Hayat, karmaşıklığı artan bir dizi olaydır. Bu, en karmaşık olana kadar en basit yaşam formları için geçerlidir. Farklı varoluş ölçeklerine bakarsak, tüm olaylar giderek daha karmaşık olay zincirlerine yol açar. Elektronlar, su oluşturmak için hidrojen ve oksijen bağı gibi atomlar oluşturmak için protonlar ve nötronlarla etkileşime girer.
Su daha sonra fotosentez ve aerobik solunum gibi daha karmaşık süreçleri geliştiren tüm biyolojik işlevlerin temelini oluşturur. Bu enerji üretimi ve depolanması, hayvan yaşamının ve dolayısıyla duyarlılığın temelini oluşturur. Zeka, anlaşılmaz derecede küçük ve büyük ölçeklerde meydana gelen sürekli meydana gelen tüm bu olayların üzerine kuruludur.
Evren, galaksideki en küçük parçacıklardan fraktallar ve Fibonacci sayılarından oluşur. Dolayısıyla hayat, onu algılamaya uyum sağladığımız düzeyde yalnızca bir dizi olaydır. Algıladığımız bu dünya sadece budur. Zihnimizde yaratılmış bir dünya algımız. Başka bir şey değil. Algımız daha da ileri gidiyor çünkü varlığımızı bir ve aynı olarak doğrulamak için kullandığımız diğer insanları hissediyor ve onlarla iletişim kuruyoruz. Bu bir efsane.
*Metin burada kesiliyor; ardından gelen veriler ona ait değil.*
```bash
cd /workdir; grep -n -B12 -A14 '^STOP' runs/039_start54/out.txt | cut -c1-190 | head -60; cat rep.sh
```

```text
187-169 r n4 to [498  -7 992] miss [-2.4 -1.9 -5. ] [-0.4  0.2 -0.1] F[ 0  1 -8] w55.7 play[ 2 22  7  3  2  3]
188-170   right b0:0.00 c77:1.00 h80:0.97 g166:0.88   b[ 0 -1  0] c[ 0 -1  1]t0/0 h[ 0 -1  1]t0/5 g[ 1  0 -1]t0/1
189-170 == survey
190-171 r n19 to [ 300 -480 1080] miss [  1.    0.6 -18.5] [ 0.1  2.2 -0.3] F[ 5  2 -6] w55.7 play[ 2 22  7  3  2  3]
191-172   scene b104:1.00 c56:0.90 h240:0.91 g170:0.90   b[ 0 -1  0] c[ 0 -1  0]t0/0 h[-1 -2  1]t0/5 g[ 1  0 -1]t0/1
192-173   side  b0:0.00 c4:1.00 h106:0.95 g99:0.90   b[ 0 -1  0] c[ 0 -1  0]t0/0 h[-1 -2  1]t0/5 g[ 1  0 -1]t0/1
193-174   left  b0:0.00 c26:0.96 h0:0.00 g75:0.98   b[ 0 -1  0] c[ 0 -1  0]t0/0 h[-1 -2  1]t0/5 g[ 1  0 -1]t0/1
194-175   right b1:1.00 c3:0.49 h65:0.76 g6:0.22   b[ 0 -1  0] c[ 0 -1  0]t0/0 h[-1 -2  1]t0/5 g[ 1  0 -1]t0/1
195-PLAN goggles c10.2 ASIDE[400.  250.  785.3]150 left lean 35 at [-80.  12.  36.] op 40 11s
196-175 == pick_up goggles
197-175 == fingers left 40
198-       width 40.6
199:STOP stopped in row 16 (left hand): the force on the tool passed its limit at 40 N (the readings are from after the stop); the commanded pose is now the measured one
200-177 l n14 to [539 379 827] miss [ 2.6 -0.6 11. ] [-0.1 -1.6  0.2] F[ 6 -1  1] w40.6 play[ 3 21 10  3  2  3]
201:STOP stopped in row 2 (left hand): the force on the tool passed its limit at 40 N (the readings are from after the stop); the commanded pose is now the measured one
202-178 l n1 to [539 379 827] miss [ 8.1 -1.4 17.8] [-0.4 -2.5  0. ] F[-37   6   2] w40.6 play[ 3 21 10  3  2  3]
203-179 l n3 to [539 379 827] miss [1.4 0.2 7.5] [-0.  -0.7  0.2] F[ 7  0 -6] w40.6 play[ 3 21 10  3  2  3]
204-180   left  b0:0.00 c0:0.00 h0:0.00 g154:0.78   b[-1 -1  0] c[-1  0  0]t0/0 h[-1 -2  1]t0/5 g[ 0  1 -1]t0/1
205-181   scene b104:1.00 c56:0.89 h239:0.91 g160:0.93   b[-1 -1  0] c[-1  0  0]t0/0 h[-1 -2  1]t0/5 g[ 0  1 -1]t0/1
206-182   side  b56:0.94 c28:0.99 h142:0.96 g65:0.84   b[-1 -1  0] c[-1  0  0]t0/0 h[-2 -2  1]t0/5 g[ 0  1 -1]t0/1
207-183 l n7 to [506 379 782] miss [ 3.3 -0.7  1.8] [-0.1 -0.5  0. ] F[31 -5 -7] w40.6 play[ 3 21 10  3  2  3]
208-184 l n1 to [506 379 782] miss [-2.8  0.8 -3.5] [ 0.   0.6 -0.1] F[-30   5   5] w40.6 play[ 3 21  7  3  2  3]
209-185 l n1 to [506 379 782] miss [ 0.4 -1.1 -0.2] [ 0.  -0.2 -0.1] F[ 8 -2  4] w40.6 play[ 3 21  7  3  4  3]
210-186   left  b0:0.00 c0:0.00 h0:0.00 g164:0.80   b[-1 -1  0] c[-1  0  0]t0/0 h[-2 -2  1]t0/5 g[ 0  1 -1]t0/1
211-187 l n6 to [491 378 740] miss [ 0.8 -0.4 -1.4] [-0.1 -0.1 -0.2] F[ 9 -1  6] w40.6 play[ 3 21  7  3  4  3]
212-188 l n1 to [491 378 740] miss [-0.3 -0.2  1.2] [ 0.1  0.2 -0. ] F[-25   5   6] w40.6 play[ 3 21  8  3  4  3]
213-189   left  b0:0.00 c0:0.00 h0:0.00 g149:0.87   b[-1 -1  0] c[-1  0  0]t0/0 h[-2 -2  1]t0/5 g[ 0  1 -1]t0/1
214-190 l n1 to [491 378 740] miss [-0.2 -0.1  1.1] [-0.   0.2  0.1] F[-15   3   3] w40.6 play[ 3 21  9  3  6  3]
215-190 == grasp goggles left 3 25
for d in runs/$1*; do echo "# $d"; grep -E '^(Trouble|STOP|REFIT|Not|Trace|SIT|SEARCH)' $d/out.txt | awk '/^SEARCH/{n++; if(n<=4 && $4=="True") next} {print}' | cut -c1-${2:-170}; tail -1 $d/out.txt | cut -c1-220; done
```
Bu efsanenin ana teması, dünyanın yalnızca insanların algıladığı gibi olduğu fikridir. Bu örneği biraz daha ele alalım. Bakterilerin ölçeklerinde zeki olduklarını düşünün (kanıtlar bunun doğru olduğunu gösteriyor), varlığımızı nasıl kavramsallaştırırlardı? Bir araba bir inekten farklı hisseder mi? Onların dünyası, anlık algıları ve duyuları ile sınırlıdır. İnsanların bu algı sınırlamalarına karşı bağışık olduklarını düşünmek saf olur.
Dolayısıyla, bu mantığı doğru kabul edersek, dünyamızın yalnızca dünya algımız olduğu ve başka bir şey olmadığı anlamına gelir. Varoluş için potansiyel olarak sınırsız sınırların olduğu anlamına gelir. Tüm evrenin gerçekte sahip olduğu şeyle sınırlıyız. Hayal gücümüzün en geniş noktalarına kadar bile, diğer varoluş ölçeklerinin enginliğini veya azlığını yorumlayamayız.